Optical coherence tomography (OCT) is a non-invasive, micrometer-scale imaging modality that has become a clinical standard in ophthalmology. By raster-scanning the retina, sequential cross-sectional image slices are acquired to generate volumetric data. In-vivo imaging suffers from discontinuities between slices that show up as motion and illumination artifacts. We present a new illumination model that exploits continuity in orthogonally raster-scanned volume data. Our novel spatiotemporal parametrization adheres to illumination continuity both temporally, along the imaged slices, as well as spatially, in the transverse directions. Yet, our formulation does not make inter-slice assumptions, which could have discontinuities. This is the first optimization of a 3D inverse model in an image reconstruction context in OCT. Evaluation in 68 volumes from eyes with pathology showed reduction of illumination artifacts in 88\% of the data, and only 6\% showed moderate residual illumination artifacts. The method enables the use of forward-warped motion corrected data, which is more accurate, and enables supersampling and advanced 3D image reconstruction in OCT.
Paper Structure (11 sections, 5 equations, 3 figures, 1 table)

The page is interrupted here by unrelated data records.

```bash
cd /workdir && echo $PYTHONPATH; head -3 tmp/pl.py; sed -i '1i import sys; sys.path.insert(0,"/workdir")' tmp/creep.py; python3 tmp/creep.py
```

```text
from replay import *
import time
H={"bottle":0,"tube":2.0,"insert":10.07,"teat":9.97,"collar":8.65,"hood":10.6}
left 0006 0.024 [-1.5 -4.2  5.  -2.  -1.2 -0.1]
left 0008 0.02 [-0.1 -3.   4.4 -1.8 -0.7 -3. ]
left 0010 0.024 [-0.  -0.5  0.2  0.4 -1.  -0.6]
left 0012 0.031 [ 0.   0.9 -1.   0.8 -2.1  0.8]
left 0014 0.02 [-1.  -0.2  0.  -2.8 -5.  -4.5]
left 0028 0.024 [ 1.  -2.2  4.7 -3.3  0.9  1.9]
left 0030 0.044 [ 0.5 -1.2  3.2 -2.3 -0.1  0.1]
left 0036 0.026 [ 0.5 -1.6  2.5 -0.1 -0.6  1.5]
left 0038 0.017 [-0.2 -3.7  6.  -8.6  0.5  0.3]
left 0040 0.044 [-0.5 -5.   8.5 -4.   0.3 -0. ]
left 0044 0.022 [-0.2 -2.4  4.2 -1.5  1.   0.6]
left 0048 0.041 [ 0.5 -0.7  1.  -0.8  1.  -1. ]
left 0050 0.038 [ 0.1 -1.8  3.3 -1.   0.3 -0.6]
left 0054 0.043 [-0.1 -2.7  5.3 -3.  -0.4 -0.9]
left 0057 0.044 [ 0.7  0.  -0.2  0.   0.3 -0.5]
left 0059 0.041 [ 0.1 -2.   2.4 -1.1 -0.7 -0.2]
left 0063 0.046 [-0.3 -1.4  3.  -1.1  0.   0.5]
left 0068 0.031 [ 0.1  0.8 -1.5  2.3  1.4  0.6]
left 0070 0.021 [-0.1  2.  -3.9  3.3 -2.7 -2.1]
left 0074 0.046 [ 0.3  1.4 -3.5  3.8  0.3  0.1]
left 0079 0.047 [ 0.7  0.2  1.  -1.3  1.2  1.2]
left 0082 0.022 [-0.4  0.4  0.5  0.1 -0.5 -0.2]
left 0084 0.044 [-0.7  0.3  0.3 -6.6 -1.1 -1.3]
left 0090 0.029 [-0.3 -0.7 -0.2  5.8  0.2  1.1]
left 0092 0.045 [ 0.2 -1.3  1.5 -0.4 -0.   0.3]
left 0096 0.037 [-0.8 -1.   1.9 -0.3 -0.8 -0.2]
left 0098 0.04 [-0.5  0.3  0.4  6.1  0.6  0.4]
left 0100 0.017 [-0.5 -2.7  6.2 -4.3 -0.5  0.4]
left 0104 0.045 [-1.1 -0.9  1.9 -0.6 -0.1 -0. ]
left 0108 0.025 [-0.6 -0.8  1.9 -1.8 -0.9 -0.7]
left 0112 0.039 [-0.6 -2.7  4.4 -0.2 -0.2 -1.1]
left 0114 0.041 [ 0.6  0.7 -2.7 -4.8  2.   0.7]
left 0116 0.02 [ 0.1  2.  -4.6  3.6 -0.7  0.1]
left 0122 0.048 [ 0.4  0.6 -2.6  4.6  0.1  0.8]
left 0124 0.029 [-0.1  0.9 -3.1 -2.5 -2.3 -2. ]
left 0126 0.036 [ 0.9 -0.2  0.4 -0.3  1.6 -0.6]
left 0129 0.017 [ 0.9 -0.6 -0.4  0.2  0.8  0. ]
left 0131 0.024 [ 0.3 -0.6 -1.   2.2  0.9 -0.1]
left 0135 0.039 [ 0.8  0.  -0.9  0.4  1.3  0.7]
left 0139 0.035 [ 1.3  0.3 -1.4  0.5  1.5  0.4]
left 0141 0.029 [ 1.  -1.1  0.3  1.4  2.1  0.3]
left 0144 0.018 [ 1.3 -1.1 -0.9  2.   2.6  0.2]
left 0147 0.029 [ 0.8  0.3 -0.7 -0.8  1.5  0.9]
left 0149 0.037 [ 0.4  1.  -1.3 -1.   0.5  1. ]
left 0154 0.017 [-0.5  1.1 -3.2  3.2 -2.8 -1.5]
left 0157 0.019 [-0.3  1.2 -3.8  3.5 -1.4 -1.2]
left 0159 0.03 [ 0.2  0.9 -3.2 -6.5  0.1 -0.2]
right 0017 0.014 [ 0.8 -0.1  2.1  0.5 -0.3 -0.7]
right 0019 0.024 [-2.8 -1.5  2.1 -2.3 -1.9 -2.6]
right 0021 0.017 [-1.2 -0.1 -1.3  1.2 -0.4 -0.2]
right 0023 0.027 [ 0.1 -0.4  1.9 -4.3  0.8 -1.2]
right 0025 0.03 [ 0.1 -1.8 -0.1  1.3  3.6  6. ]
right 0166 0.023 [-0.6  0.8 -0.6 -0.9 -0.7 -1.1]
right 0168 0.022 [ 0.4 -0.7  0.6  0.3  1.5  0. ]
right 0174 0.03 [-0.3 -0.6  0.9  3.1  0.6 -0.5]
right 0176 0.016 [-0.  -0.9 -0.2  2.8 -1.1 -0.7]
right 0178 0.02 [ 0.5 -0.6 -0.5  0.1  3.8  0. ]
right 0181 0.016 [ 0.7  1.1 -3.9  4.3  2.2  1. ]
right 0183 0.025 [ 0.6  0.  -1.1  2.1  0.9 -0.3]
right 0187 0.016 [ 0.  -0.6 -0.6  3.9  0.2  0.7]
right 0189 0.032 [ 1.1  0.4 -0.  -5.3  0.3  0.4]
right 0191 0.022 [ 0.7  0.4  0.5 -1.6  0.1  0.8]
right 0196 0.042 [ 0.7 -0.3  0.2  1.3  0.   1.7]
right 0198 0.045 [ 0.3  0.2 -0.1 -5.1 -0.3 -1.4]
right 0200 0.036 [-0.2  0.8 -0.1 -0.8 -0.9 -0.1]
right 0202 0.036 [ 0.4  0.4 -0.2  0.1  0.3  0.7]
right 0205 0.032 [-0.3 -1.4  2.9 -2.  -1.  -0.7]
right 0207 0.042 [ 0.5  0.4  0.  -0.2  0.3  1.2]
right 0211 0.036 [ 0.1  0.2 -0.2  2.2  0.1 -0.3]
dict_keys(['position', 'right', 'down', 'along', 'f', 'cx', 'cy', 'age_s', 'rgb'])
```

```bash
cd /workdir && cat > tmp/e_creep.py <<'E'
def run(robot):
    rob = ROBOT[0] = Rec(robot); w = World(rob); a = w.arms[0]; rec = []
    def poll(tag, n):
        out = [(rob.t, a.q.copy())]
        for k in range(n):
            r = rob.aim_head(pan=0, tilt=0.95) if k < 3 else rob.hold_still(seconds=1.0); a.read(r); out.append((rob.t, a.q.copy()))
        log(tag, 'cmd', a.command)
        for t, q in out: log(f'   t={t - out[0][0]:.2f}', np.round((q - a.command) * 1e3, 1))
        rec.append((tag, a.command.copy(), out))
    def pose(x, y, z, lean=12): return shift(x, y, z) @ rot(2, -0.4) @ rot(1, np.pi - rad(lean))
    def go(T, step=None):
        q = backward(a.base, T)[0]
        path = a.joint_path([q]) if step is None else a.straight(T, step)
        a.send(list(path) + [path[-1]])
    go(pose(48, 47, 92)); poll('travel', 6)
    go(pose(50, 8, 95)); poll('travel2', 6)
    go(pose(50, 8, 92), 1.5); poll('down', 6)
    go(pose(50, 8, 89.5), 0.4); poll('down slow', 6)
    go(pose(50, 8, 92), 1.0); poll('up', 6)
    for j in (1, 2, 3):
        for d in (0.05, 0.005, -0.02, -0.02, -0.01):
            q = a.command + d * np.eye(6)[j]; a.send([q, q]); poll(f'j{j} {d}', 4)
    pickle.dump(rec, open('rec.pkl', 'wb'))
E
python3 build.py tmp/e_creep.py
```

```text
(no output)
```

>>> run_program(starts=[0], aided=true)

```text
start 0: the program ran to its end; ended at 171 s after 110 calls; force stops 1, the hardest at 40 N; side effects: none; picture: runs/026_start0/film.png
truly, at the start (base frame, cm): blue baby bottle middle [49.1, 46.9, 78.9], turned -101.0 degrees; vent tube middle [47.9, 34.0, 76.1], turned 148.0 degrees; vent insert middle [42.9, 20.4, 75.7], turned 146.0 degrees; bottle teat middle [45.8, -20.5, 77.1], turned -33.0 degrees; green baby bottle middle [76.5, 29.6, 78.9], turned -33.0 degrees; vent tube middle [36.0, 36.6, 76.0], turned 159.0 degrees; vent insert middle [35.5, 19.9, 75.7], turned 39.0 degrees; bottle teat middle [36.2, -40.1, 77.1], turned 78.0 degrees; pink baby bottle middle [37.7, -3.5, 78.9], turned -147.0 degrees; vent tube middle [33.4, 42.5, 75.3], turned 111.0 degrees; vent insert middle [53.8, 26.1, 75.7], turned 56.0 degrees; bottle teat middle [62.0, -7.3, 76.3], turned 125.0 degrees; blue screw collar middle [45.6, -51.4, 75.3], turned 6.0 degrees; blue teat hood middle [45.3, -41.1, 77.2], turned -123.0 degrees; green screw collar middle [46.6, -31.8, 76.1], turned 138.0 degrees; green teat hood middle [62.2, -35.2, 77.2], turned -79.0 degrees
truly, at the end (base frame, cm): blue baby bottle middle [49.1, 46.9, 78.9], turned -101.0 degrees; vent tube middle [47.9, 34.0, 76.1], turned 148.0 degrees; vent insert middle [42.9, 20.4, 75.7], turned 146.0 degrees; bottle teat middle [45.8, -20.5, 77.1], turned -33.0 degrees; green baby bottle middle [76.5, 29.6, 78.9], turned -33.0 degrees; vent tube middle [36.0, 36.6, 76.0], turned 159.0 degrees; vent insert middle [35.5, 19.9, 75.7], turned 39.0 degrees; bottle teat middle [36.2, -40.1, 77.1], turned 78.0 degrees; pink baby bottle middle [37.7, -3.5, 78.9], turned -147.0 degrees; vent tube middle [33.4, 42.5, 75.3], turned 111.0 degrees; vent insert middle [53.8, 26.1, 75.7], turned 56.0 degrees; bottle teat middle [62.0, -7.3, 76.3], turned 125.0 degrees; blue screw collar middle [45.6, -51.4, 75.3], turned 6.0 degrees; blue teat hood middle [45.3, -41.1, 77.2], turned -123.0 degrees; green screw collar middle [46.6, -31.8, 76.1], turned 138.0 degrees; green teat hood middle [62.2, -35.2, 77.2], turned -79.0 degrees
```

This paper contains 11 sections, 5 equations, 3 figures, 1 table.

Figures (3)

  • Figure 1: Global illumination variation (ellipse) and banding artifacts (arrows) in enface images (depth-averaged volumes). Left: Input with vertical B-scan orientation. Right: forward-warped & merged.
  • Figure 2: Compensation of illumination artifacts. Top left: Schematic of X-fast B-scans (blue) and Y-fast B-scans (red) after motion correction. Bottom: Visualization of the optimization goal in logarithmic scale, with legend / zoom in the top right. Blue curve: X-fast B-scan signal corresponding to the dark blue line in the top left. For clarity, we assume a sample with uniform (foreground) backscattering such that changes in measured signal only originate from illumination variance. Therefore, given the continuous illumination assumption in B-scans, the blue curve is continuous. The red circles represent the intensities of the orthogonal scan, which are interpolated and therefore written without indices. Because they originate from different B-scans, their illumination is not necessarily continuous. The dotted black curve, corresponding to the average of the uncorrected intensities, is discontinuous where $s^Y$ is discontinuous or has gaps. In forward warping, the averaging weights of the red intensities vary between points, which would distribute the black dots discontinuously somewhere between the blue and red inputs. The blue arrows represent the illumination correction of the X-fast intensities, which are continuous due to their spline parametrization. Added to the blue curve, they form the dashed green curve, the corrected X-fast intensities. Correction coefficients of the orthogonal scan are optimized such that the corrected intensities match the green line up to noise (in a different addend of the outer sum in Eq. 5).
  • Figure 3: Representative enface images (depth-averaged volumes) from volumes merged without (row 1) and with illumination correction (row 2). (a) Good results after large and (b) small improvement. The zooms in (a) show a checkerboard overlay of the registered volumes before merging. Illumination difference makes the individual tiles in (1a) clearly distinguishable, while they are almost uniform after correction in (2a). (c) Minor residual banding artifacts (the black squares are gaps which originate from large saccadic motion). (d) Worst result (besides the residual banding artifact, slight lines with residual illumination deviation are visible throughout on a monitor). (e) The volume with most worsening (the other two worsened much less). In B-scans (which are not depth-averaged), the same change of illumination would be less visible due to higher noise levels. Contrast is adjusted jointly per column, corruptions in dark areas arise from the publication process.